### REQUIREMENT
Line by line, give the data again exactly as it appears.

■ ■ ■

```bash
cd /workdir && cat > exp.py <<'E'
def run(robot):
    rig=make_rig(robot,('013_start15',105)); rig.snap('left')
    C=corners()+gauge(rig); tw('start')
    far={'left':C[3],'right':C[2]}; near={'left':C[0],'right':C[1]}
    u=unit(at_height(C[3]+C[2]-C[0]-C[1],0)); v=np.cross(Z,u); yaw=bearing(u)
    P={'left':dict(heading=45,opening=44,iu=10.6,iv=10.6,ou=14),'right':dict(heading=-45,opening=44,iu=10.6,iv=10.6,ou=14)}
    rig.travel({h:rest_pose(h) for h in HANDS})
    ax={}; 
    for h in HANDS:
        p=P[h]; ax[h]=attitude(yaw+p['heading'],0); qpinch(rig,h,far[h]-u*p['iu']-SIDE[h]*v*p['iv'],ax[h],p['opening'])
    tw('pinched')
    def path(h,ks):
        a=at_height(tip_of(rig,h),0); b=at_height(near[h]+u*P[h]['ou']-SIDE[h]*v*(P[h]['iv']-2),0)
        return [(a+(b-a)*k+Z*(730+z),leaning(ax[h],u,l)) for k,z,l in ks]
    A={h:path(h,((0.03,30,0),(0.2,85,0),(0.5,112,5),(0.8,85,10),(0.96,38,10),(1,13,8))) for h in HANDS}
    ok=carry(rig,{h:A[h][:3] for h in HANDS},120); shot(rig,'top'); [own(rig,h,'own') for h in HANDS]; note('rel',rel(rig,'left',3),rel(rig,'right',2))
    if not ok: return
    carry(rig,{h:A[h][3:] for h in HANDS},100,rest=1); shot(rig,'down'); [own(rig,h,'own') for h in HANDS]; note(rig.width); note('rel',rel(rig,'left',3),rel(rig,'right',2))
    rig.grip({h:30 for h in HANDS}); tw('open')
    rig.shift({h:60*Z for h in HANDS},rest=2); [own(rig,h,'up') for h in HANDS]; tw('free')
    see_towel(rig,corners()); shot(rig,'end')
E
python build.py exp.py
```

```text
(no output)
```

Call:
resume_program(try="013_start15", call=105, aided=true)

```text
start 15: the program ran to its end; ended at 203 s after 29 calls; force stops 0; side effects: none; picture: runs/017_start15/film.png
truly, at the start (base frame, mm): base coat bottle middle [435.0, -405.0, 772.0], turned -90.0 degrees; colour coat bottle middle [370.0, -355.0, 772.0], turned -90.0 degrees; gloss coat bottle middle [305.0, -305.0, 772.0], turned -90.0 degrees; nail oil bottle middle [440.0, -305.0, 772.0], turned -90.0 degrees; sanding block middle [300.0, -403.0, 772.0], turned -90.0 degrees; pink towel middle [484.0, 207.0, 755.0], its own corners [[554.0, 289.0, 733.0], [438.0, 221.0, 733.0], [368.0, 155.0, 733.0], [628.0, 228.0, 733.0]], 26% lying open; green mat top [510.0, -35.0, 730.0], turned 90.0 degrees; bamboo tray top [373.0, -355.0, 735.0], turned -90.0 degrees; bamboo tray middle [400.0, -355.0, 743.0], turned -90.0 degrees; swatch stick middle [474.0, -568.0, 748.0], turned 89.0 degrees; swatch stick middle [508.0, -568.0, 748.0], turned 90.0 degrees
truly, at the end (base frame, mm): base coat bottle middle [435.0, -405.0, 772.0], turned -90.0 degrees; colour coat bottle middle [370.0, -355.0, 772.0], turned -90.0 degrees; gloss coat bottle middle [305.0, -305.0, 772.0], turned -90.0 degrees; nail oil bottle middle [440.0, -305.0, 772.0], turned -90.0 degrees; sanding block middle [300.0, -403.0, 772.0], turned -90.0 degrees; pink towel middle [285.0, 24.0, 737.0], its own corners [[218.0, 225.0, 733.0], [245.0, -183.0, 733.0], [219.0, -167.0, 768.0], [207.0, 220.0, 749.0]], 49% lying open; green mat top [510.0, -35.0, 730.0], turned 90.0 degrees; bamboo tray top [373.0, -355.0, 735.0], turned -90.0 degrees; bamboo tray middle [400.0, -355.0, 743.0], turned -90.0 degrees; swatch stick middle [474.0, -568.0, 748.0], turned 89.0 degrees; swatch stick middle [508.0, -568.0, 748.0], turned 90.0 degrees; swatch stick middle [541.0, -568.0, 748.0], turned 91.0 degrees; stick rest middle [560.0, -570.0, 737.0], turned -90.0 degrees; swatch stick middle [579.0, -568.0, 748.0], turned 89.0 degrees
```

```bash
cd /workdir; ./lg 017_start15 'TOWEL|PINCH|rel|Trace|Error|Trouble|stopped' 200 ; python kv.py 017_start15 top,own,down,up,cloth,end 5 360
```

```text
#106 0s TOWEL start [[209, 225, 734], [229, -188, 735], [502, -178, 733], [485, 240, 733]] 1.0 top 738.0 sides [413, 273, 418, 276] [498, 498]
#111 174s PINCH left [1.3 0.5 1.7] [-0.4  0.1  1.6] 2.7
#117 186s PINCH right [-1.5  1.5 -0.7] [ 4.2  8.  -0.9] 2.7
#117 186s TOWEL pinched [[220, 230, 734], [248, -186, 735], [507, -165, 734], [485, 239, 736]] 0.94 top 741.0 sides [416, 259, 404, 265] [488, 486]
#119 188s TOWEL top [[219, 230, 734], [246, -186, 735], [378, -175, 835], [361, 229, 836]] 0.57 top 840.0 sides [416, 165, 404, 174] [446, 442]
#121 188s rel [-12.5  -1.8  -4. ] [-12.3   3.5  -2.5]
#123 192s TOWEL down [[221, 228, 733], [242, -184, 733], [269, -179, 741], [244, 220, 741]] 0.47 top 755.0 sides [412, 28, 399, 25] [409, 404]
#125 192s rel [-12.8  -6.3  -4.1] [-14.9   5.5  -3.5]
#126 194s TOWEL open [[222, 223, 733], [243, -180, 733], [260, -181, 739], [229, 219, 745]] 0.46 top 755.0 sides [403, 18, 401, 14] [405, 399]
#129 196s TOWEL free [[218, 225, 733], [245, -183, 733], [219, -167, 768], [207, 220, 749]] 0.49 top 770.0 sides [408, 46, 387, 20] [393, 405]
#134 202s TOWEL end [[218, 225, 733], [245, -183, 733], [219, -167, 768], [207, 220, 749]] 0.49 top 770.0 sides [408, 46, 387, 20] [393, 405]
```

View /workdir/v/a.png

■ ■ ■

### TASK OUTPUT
```bash
cd /workdir && cat > exp.py <<'E'
def run(robot):
    rig=make_rig(robot,('013_start15',105)); rig.snap('left')
    C=corners()+gauge(rig); tw('start')
    far={'left':C[3],'right':C[2]}; near={'left':C[0],'right':C[1]}
    u=unit(at_height(C[3]+C[2]-C[0]-C[1],0)); v=np.cross(Z,u); yaw=bearing(u)
    P={'left':dict(heading=45,opening=44,iu=10.6,iv=10.6,ou=14),'right':dict(heading=-45,opening=44,iu=10.6,iv=10.6,ou=14)}
    rig.travel({h:rest_pose(h) for h in HANDS})
    ax={}; 
    for h in HANDS:
        p=P[h]; ax[h]=attitude(yaw+p['heading'],0); qpinch(rig,h,far[h]-u*p['iu']-SIDE[h]*v*p['iv'],ax[h],p['opening'])
    tw('pinched')
    def path(h,ks):
        a=at_height(tip_of(rig,h),0); b=at_height(near[h]+u*P[h]['ou']-SIDE[h]*v*(P[h]['iv']-2),0)
        return [(a+(b-a)*k+Z*(730+z),leaning(ax[h],u,l)) for k,z,l in ks]
    A={h:path(h,((0.03,30,0),(0.2,85,0),(0.5,112,5),(0.8,85,10),(0.96,38,10),(1,13,8))) for h in HANDS}
    ok=carry(rig,{h:A[h][:3] for h in HANDS},120); shot(rig,'top'); [own(rig,h,'own') for h in HANDS]; note('rel',rel(rig,'left',3),rel(rig,'right',2))
    if not ok: return
    carry(rig,{h:A[h][3:] for h in HANDS},100,rest=1); shot(rig,'down'); [own(rig,h,'own') for h in HANDS]; note(rig.width); note('rel',rel(rig,'left',3),rel(rig,'right',2))
    rig.grip({h:30 for h in HANDS}); tw('open')
    rig.shift({h:60*Z for h in HANDS},rest=2); [own(rig,h,'up') for h in HANDS]; tw('free')
    see_towel(rig,corners()); shot(rig,'end')
E
python build.py exp.py
```

```text
(no output)
```

Call:
resume_program(try="013_start15", call=105, aided=true)

```text
start 15: the program ran to its end; ended at 203 s after 29 calls; force stops 0; side effects: none; picture: runs/017_start15/film.png
truly, at the start (base frame, mm): base coat bottle middle [435.0, -405.0, 772.0], turned -90.0 degrees; colour coat bottle middle [370.0, -355.0, 772.0], turned -90.0 degrees; gloss coat bottle middle [305.0, -305.0, 772.0], turned -90.0 degrees; nail oil bottle middle [440.0, -305.0, 772.0], turned -90.0 degrees; sanding block middle [300.0, -403.0, 772.0], turned -90.0 degrees; pink towel middle [484.0, 207.0, 755.0], its own corners [[554.0, 289.0, 733.0], [438.0, 221.0, 733.0], [368.0, 155.0, 733.0], [628.0, 228.0, 733.0]], 26% lying open; green mat top [510.0, -35.0, 730.0], turned 90.0 degrees; bamboo tray top [373.0, -355.0, 735.0], turned -90.0 degrees; bamboo tray middle [400.0, -355.0, 743.0], turned -90.0 degrees; swatch stick middle [474.0, -568.0, 748.0], turned 89.0 degrees; swatch stick middle [508.0, -568.0, 748.0], turned 90.0 degrees
truly, at the end (base frame, mm): base coat bottle middle [435.0, -405.0, 772.0], turned -90.0 degrees; colour coat bottle middle [370.0, -355.0, 772.0], turned -90.0 degrees; gloss coat bottle middle [305.0, -305.0, 772.0], turned -90.0 degrees; nail oil bottle middle [440.0, -305.0, 772.0], turned -90.0 degrees; sanding block middle [300.0, -403.0, 772.0], turned -90.0 degrees; pink towel middle [285.0, 24.0, 737.0], its own corners [[218.0, 225.0, 733.0], [245.0, -183.0, 733.0], [219.0, -167.0, 768.0], [207.0, 220.0, 749.0]], 49% lying open; green mat top [510.0, -35.0, 730.0], turned 90.0 degrees; bamboo tray top [373.0, -355.0, 735.0], turned -90.0 degrees; bamboo tray middle [400.0, -355.0, 743.0], turned -90.0 degrees; swatch stick middle [474.0, -568.0, 748.0], turned 89.0 degrees; swatch stick middle [508.0, -568.0, 748.0], turned 90.0 degrees; swatch stick middle [541.0, -568.0, 748.0], turned 91.0 degrees; stick rest middle [560.0, -570.0, 737.0], turned -90.0 degrees; swatch stick middle [579.0, -568.0, 748.0], turned 89.0 degrees
```

```bash
cd /workdir; ./lg 017_start15 'TOWEL|PINCH|rel|Trace|Error|Trouble|stopped' 200 ; python kv.py 017_start15 top,own,down,up,cloth,end 5 360
```

```text
#106 0s TOWEL start [[209, 225, 734], [229, -188, 735], [502, -178, 733], [485, 240, 733]] 1.0 top 738.0 sides [413, 273, 418, 276] [498, 498]
#111 174s PINCH left [1.3 0.5 1.7] [-0.4  0.1  1.6] 2.7
#117 186s PINCH right [-1.5  1.5 -0.7] [ 4.2  8.  -0.9] 2.7
#117 186s TOWEL pinched [[220, 230, 734], [248, -186, 735], [507, -165, 734], [485, 239, 736]] 0.94 top 741.0 sides [416, 259, 404, 265] [488, 486]
#119 188s TOWEL top [[219, 230, 734], [246, -186, 735], [378, -175, 835], [361, 229, 836]] 0.57 top 840.0 sides [416, 165, 404, 174] [446, 442]
#121 188s rel [-12.5  -1.8  -4. ] [-12.3   3.5  -2.5]
#123 192s TOWEL down [[221, 228, 733], [242, -184, 733], [269, -179, 741], [244, 220, 741]] 0.47 top 755.0 sides [412, 28, 399, 25] [409, 404]
#125 192s rel [-12.8  -6.3  -4.1] [-14.9   5.5  -3.5]
#126 194s TOWEL open [[222, 223, 733], [243, -180, 733], [260, -181, 739], [229, 219, 745]] 0.46 top 755.0 sides [403, 18, 401, 14] [405, 399]
#129 196s TOWEL free [[218, 225, 733], [245, -183, 733], [219, -167, 768], [207, 220, 749]] 0.49 top 770.0 sides [408, 46, 387, 20] [393, 405]
#134 202s TOWEL end [[218, 225, 733], [245, -183, 733], [219, -167, 768], [207, 220, 749]] 0.49 top 770.0 sides [408, 46, 387, 20] [393, 405]
```

View /workdir/v/a.png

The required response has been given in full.